A "perjury trap" isn't the real reason President Trump is afraid to talk to Robert Mueller: https://t.co/cQ752s9AF1
— Paul Waldman (@paulwaldman1) August 21, 2018
“Republicans who represented some of the safest congressional seats in their party for years are suddenly under intense pressure in 2018, with Democratic challengers threatening to overwhelm them in suburban districts where President Trump has struggled,” Politico reports.
“One of those districts belongs to Rep. Steve Chabot, an 11-term Republican who has gone years without a serious challenge in the southwestern corner of Ohio. He has been outraised — and, some Republicans say, outworked — by Democrat Aftab Pureval, the 35-year-old clerk of courts in Cincinnati’s Hamilton County, who argues that the congressman has lost touch with a diversifying, suburbanizing district changing beneath his feet.”
Other GOP seats mentioned: Reps. Dana Rohrabacher (R-CA), Leonard Lance (R-NJ) and John Culberson (R-TX).
"Corruption" may be the distilled Democratic message for 2018 and 2020, from @elizabethforma and the rest of the party to follow: https://t.co/SqyoaRbz4m
— Paul Waldman (@paulwaldman1) August 21, 2018
A new Public Policy Polling survey in Maine finds that if Sen. Susan Collins (R-ME) votes for Brett Kavanaugh’s nomination to the Supreme Court, 47% of Maine voters said they would be less likely to vote for her when she runs for re-election, while 31% said they would be more likely to support her.
Key findings: 49% of Maine voters think Collins should vote against Kavanaugh and 56% don’t think she should vote on the nomination until there’s been a full review of Kavanaugh’s documents.
“The Trump administration is moving closer this week to levying tariffs on nearly half of Chinese imports despite broad opposition from U.S. business and the start of a fresh round of talks between the U.S. and China to settle the trade dispute,” the Wall Street Journal reports.
“The twin administration initiatives—pursuing tariffs on $200 billion of Chinese goods while relaunching talks to scrap tariffs—underscore a split within the U.S. administration, with negotiators in the U.S. Treasury Department offering a carrot, while the office of the U.S. trade representative threatens with a stick, both with the approval of President Trump.”
A new NBC News/Marist poll in Illinois finds J.B. Pritzker (D) leads Gov. Bruce Rauner (R) in the governor’s race, 46% to 30%, with Libertarian nominee Kash Jackson at 6%
Rep. Duncan Hunter (R-CA) and wife, Margaret, “were indicted Tuesday on charges related to the misuse of $250,000 worth of campaign funds for personal expenses and the filing of false campaign finance records,” CNN reports.

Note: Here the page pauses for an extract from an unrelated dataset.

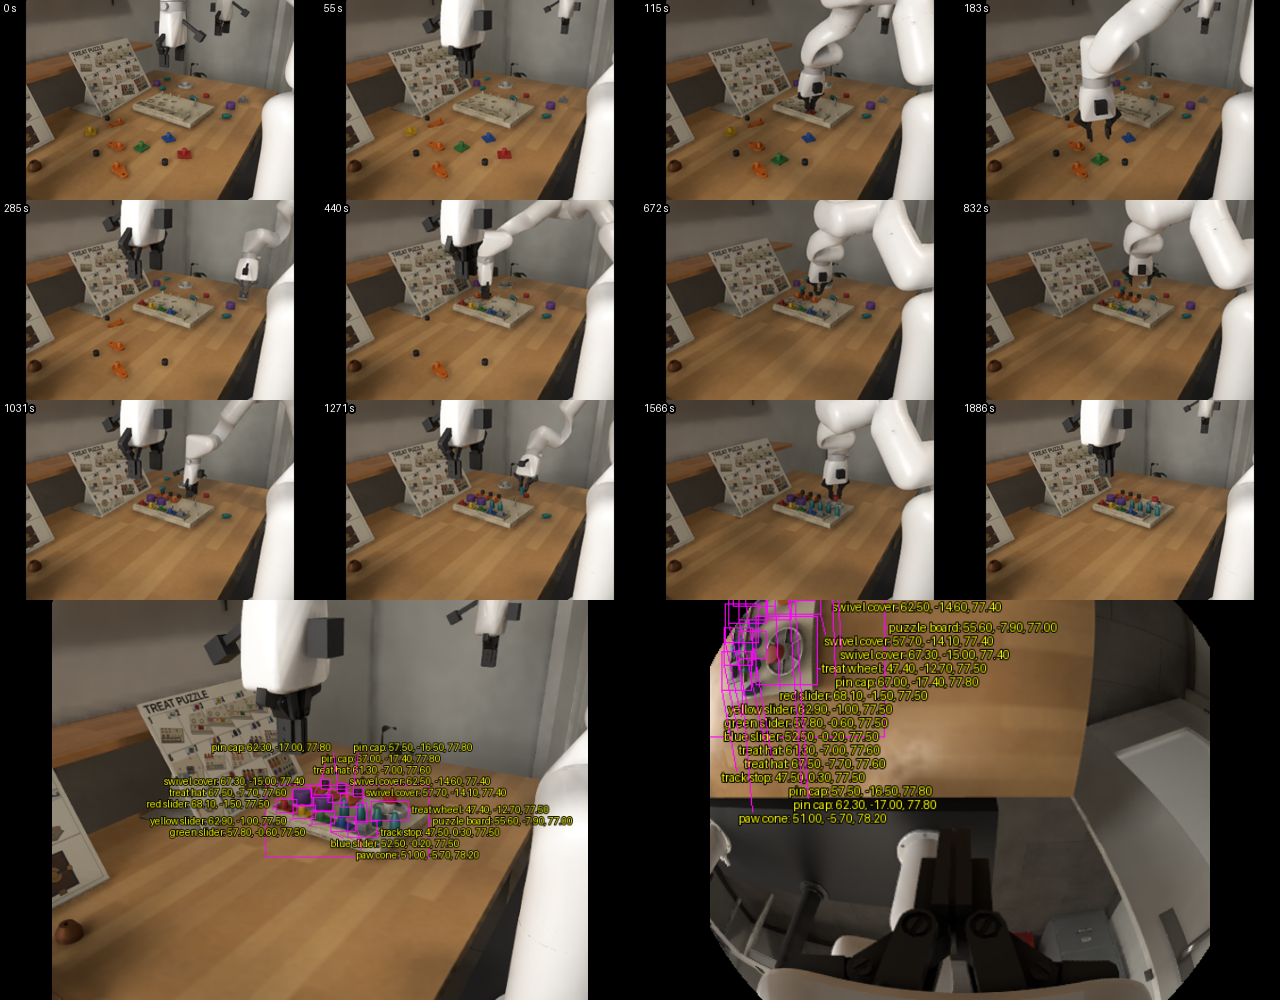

“The charges of wire fraud, falsifying records, campaign finance violations and conspiracy were the culmination of a Department of Justice investigation that has stretched for more than a year, during which the Republican congressman from California has maintained his innocence.”
Senator Mazie Hirono cancels her meeting with Kavenaugh:
Hirono (D-Hawaii) accused the president of being “an unindicted co-conspirator in a criminal matter” and said he “does not deserve the courtesy of a meeting with his nominee—purposely selected to protect, as we say in Hawaii, his own okole.”
How it’s done, folks.
Senator Ed Markey also now cancelling a meeting with Kavanaugh.